These are dark days indeed, and they are not likely to lighten up anytime soon. That’s not to say the world isn’t getting better. Catholic Ireland voted in favour of Marriage Equality, transsexual people finally have a champion (even if she is a quasi-Kardashian), and Ireland qualified for the European Championships in 2016. None of the terrible things that happened in 2015 were solely manifested within that year, 2015 was merely the year that we all woke up to these massive threats and problems that we have ignored for so long. 2015 was the year that Europe awoke to the 21st Century, and finally recognised that the actions of our complacent community have consequences. 2015 will be known as the year that Europe woke up to its place in the modern world, as an actor rather than a passive journeyman. In this line of thought, there is a sliver of light to be found in the darkness of events this year, and this is as good a time as any to bridge into my usual annual review of entertainment nonsense that occurred this year. The connection I think is that this might be a hopeful year despite everything, and we all need cheering up in the meantime. I shall definitely clear all this up in the editing process before publication. As ever, I aim to make this particular post as interactive as possible, so there is clickable goodness available wherever necessary (all links open in a new tab), as well as some embedded content that drove me absolutely mental trying to get into WordPress. Anyway, enough paragraphs: enter the listicle.

 2015 europe


Movies of the Year (unranked): Whiplash, A Most Violent Year, Youth, Mad Max: Fury Road, Inside Out, The Force Awakens, The Hateful Eight*, Steve Jobs*, Black Sea, Beasts of No Nation.

*Big thanks to Hive-CM8

Biggest Let-Down: Aloha. Cameron Crowe is one of my favourite directors (I even liked Elizabethtown), but his past two movies suggest he is past it.

Guilty Pleasure of the Year: Furious 7. Garbage, filthy garbage, but it knows what it is.

The “Lesser of Two Evils Award” for which movie was the better of two movies that had exactly the same plot: Starred Up was the best movie this year about a teenager going to prison and meeting a father figure who is serving a life sentence. Son of a Gun, with Ewan McGregor, was most certainly not.

The Official Verdict On the new Star Wars (Spoiler Free): It was a good movie, and a great Star Wars movie.

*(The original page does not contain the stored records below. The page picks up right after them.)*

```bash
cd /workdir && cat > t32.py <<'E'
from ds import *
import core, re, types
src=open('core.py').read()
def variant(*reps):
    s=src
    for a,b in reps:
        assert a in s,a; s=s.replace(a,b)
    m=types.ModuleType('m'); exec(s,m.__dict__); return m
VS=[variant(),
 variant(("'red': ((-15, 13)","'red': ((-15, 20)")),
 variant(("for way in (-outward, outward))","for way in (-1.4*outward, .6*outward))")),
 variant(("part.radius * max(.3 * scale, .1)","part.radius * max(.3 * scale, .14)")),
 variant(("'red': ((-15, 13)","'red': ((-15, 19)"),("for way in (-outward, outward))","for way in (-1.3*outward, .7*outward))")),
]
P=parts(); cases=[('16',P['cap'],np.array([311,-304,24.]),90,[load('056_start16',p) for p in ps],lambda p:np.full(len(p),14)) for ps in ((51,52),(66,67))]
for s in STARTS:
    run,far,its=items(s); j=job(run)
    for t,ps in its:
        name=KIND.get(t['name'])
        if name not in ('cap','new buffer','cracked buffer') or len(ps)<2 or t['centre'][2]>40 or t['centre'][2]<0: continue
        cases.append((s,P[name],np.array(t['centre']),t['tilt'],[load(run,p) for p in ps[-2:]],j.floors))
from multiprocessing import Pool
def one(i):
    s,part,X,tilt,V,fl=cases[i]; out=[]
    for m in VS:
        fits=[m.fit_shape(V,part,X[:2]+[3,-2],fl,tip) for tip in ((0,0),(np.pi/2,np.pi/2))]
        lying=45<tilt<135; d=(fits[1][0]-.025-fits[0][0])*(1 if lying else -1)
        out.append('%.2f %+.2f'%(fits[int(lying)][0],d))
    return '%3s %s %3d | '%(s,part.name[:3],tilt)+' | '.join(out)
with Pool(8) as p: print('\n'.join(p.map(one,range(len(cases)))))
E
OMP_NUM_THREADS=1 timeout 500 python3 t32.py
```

Undue pressure is put on Star Wars sequels, since its first sequel happened to be one of the best movies of all time. The Force Awakens, not The Empire Strikes Back, should be the new benchmark from what to expect from a new Star Wars movie. It took me a while to get here, and just for those who like clicking on arrows, here’s a(n interactive) history of my relationship with new Star Wars, through the medium of Facebook posts over the past three years. The movie script is in development.


TV Show of the Year: Mr. Robot. This let me down a bit in the final two episodes, but it still deserves it based on what went before. Watch an episode of the show, and then afterwards remind yourself that the story was mostly told through the voiceover musings of the main character.

TV Discovery of the Year: Halt and Catch Fire. A stylish 1980’s mash-up of Mad Men and Silicon Valley, this almost got TV Show of the Year (I had it typed and everything), but its second season this year (for all its female empowerment) just wasn’t as good as the first. In coming seasons this show will gain a stronger cult following and eventually break into the mainstream, just like Breaking Bad. I only wish I hadn’t discovered it so early, as now I have to wait so long for new seasons and episodes.

Sitcom of the Year: Bojack Horseman. One of the smartest sitcoms out there, animated or not.

TV Disappointment of the Year: The Man in the High Castle. A very interesting premise realised as a very dull mystery thriller. I got two episodes in, and am satisfied reading the plot synopses of the remaining episodes on Wikipedia.


Song of the Year: Unbreakable Kimmy Schmidt Theme Song!

Yes I am old and have no clue about modern music, but that is not to say the greatest TV theme song since The Simpsons should not be recognised in its own right. Not only is it extremely inventive (the song is an autotuned remix of an interview from the very first scene of the first episode that explains the plot of the show), but it is actually impossible not to sing along to. Uuuuuun-BREAK-able…………………

Here’s some 2015 music that I actually listened to and liked. Note the brevity of this playlist: I’m getting old. Plus, two of the songs were added simply because they were popular: can you guess which two?

It is late, and the Spotify embedded playlist is not working yet, so it is available here should it not work for you: https://open.spotify.com/user/116764751/playlist/2kIJ2pV0EOgEW1jJzCtjyN


Game of the Year: Ireland 1-0 Germany. Because f**k you, Germany! One Long ball punt up the field and that World Cup trophy has lost a bit of its lustre.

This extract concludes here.